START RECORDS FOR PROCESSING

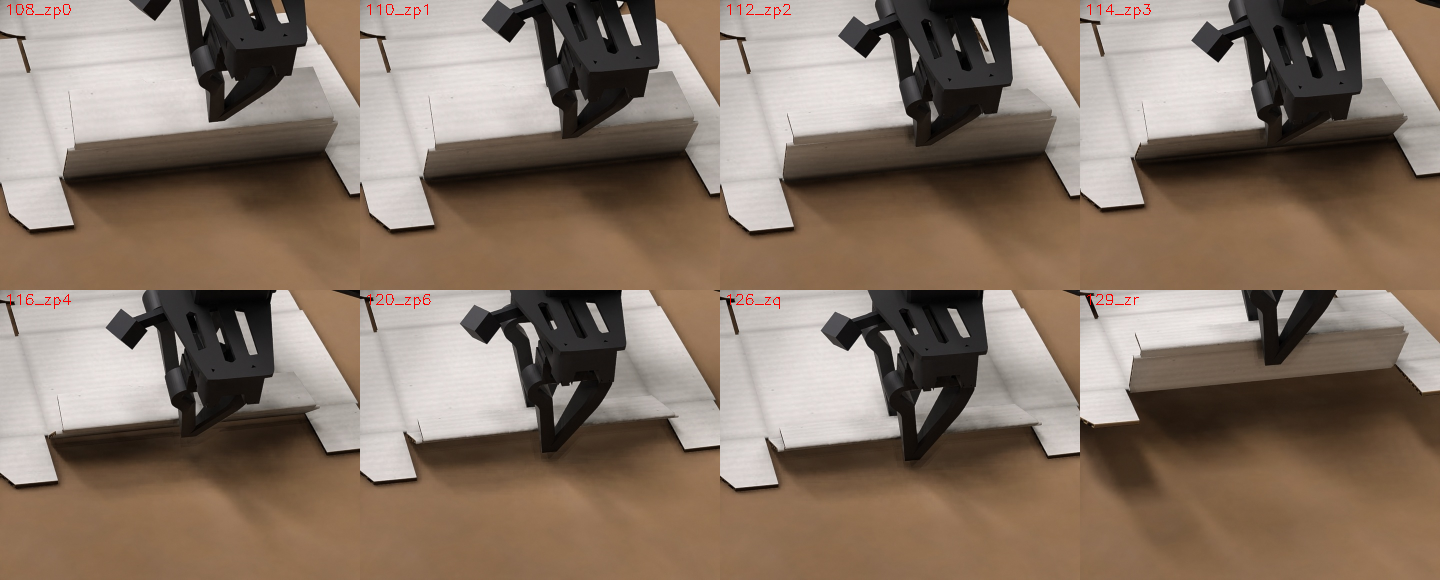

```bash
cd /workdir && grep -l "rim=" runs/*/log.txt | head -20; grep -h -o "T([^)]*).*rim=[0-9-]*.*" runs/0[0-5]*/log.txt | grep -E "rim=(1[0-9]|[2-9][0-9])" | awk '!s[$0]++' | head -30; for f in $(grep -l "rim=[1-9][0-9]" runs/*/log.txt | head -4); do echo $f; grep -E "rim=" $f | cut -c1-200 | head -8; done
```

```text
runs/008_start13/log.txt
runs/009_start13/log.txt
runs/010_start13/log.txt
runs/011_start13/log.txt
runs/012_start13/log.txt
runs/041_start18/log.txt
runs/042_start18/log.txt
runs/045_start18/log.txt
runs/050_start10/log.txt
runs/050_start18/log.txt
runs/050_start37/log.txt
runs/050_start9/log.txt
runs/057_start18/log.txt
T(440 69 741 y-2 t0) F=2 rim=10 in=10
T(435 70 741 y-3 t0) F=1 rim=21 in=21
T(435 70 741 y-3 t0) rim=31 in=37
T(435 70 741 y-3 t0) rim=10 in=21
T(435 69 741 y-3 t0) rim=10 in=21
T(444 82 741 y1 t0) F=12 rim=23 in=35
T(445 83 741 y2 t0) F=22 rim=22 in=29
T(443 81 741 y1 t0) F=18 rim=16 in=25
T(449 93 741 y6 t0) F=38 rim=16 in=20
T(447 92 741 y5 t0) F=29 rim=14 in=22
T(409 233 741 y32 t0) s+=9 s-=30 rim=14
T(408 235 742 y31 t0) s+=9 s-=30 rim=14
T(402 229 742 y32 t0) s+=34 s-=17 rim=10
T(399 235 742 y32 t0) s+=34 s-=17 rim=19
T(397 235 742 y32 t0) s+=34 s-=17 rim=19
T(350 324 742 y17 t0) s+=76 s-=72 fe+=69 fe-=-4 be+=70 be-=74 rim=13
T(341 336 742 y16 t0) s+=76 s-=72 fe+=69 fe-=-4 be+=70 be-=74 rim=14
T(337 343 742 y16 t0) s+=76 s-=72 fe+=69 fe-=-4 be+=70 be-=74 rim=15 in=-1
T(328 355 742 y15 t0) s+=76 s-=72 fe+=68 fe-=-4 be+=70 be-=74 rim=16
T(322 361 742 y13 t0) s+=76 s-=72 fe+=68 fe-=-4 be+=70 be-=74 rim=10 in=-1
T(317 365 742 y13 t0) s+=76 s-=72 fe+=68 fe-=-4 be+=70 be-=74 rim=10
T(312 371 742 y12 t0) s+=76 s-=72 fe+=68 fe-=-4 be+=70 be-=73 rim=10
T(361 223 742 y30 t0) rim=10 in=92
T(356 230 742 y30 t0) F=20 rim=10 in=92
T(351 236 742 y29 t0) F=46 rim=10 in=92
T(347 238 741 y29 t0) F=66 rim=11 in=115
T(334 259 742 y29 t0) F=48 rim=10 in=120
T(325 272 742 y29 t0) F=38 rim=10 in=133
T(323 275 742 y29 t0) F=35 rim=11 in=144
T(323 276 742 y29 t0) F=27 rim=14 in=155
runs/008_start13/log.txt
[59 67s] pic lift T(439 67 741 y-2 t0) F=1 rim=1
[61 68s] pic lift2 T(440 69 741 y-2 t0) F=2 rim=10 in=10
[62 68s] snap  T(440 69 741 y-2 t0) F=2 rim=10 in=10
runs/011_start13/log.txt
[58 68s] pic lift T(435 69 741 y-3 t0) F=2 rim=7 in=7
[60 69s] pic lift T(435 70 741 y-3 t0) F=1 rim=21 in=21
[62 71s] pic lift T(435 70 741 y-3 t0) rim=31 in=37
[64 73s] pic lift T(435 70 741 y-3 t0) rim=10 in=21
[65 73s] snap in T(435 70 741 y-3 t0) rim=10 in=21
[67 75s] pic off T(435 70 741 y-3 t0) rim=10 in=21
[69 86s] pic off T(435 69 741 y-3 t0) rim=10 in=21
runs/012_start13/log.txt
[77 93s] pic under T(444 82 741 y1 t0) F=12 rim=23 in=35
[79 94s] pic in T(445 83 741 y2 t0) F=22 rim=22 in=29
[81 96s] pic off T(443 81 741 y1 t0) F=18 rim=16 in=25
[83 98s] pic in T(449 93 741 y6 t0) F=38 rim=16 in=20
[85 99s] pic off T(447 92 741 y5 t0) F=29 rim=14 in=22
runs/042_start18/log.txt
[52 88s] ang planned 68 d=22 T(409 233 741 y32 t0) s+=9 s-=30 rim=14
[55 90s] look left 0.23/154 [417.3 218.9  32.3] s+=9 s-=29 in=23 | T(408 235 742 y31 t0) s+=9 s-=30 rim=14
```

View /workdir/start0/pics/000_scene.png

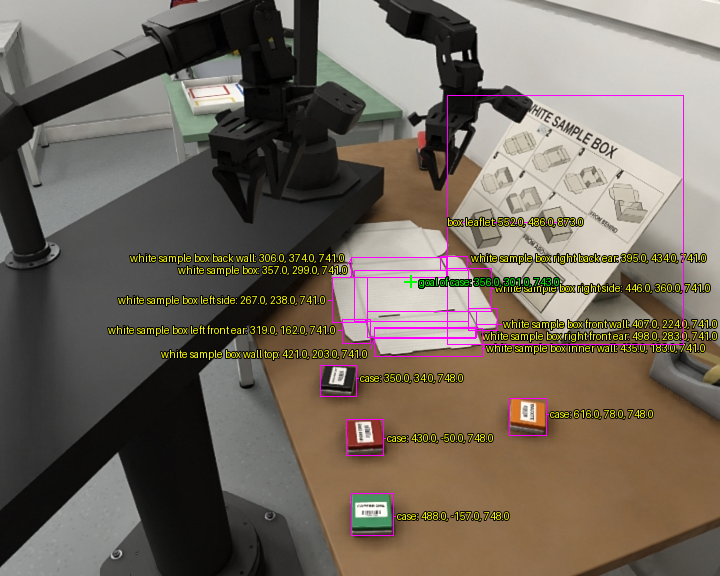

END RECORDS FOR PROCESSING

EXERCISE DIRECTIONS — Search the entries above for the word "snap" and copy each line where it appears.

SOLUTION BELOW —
[62 68s] snap  T(440 69 741 y-2 t0) F=2 rim=10 in=10
[65 73s] snap in T(435 70 741 y-3 t0) rim=10 in=21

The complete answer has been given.